Joe was a dedicated, brave, and "can do" soldier and infantry officer who believed in leadership by example. His willingness to do whatever it took to succeed was an anchor I could count on, regardless of the situation.
His memory is still with me.
From his Senior Advisor and Team Leader,
Joe Ryan was a friend of mine from the time I was a little girl.
From a childhood friend in Bedford, Ohio
I served with Joe Ryan in Kontum with Advisory Team 41. I was the senior leader on the MAT team with Joe. He was assigned to my team approximately January, 1971. We were assigned at various locations around Kontum with the local ARVN company.

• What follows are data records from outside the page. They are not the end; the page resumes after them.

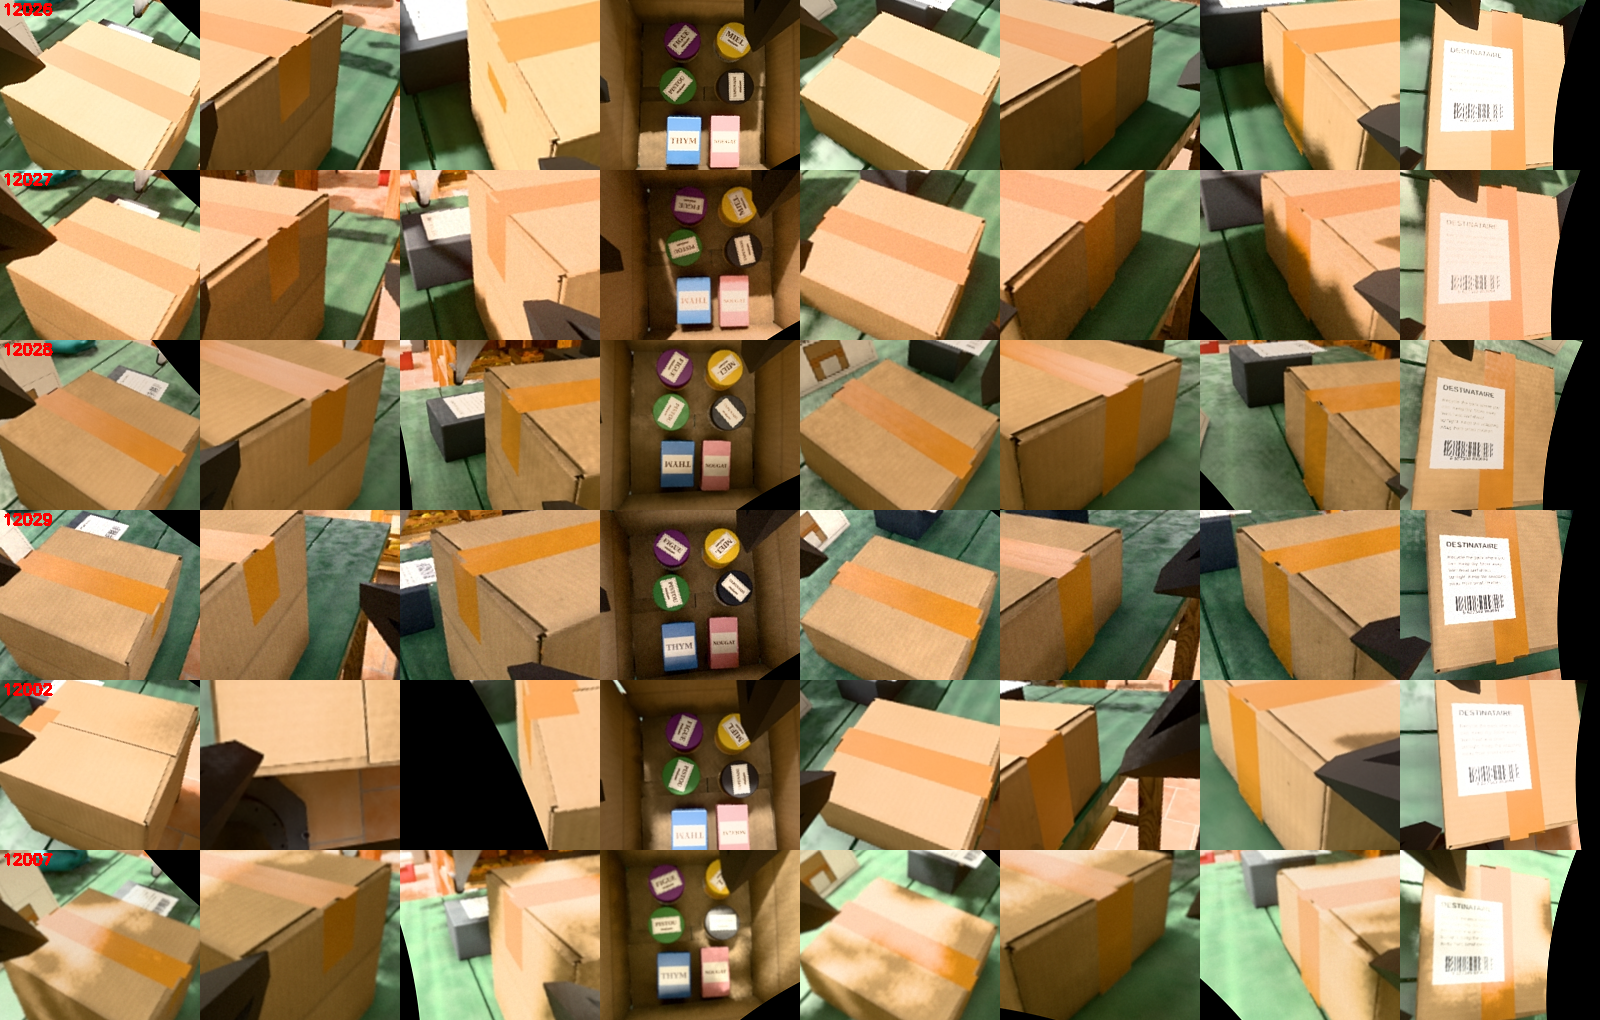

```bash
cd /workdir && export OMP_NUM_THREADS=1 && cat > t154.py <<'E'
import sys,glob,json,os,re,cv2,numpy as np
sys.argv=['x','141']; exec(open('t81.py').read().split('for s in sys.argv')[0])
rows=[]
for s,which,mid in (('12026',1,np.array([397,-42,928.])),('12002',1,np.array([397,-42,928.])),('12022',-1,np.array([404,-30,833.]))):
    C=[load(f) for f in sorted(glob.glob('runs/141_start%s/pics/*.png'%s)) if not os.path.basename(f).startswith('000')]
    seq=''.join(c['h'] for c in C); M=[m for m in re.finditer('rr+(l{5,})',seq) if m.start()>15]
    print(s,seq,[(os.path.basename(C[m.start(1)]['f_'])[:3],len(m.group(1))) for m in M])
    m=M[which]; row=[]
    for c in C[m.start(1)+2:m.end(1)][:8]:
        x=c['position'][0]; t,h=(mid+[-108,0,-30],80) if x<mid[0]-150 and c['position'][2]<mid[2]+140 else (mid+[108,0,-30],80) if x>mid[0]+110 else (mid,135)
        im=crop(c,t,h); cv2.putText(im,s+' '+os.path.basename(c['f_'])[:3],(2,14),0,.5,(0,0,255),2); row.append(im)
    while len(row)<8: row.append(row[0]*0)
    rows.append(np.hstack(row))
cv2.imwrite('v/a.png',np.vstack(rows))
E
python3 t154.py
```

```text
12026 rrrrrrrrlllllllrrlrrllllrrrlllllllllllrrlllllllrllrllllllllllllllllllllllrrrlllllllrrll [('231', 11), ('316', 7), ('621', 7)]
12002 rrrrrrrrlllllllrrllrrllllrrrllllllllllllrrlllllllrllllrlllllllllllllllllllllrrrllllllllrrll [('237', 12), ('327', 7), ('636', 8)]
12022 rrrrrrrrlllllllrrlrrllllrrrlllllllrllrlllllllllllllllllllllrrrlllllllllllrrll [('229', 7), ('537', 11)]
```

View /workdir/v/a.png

On March 28,1971 our team was assigned to go along with an ARVN company to clear Highway 14 north of Kontum that morning. Each morning the highway was checked before anyone could travel up the road. About 5 miles up the road forward portions of the company came under hostile fire and a number of ARVN soldiers were wounded. The captain of our group picked Joe plus our interpreter to take our jeep and go back down the highway and bring the ARVN ambulance up to our location where the wounded soldiers could be picked up. About 200 yards from our location the interpreter - Phan Tho - pulled the jeep to the shoulder of the road and the front right wheel hit a land mine. Both Joe and Phan Tho were killed instantly.
It was a very sad day for me and the whole Team 41. I remember giving a talk at the memorial service that we held for him.
I would like to contact some of his sisters or other relatives.
Wilton E "Sandy" Carter, Jr
I am one of LT Joe Ryan's sisters and he was one of my best friends.
Despite the typical sibling rivalries while growing up, we developed a deep friendship as we matured. While we both attended Miami University we had the opportunity to spend time together and shared many letters when he graduated and began his military career. Once he went to Vietnam his letters became our only link. Fortunately, he was a gifted writer who could create pictures with his words. I still have the letters he wrote. They provide a window to his experience that we never had the opportunity to share any other way.
I often wonder what he would have done with his life had he lived. Though he had expressed a desire to train as an Army Ranger, once the war ended, I'm not sure he would have followed that path. I tend to think he might have eventually gone to law school and perhaps found his way back to Oxford, Ohio to teach government at his beloved Miami.
I try to help my own children understand the kind of person that he was. Our family has always had mementoes of his service displayed for his nieces and nephews to remember that they had an uncle they never knew and understand the values he held.
As a staff member at an elementary school, I gave an annual presentation to the fifth graders about Joe. The Friday before Memorial Day, they would gather and I would take Joe's decorations, his photo and a photo of him when he was in the fifth grade. I had to explain that, back then, all fifth grade boys wore cowboy-print shirts! It helped make Memorial Day more relevant to the students and I was always amazed at their interest and attention. I was honored when one of the students returned the following year to share the report he wrote on "My Hero, Lt. Joe Ryan".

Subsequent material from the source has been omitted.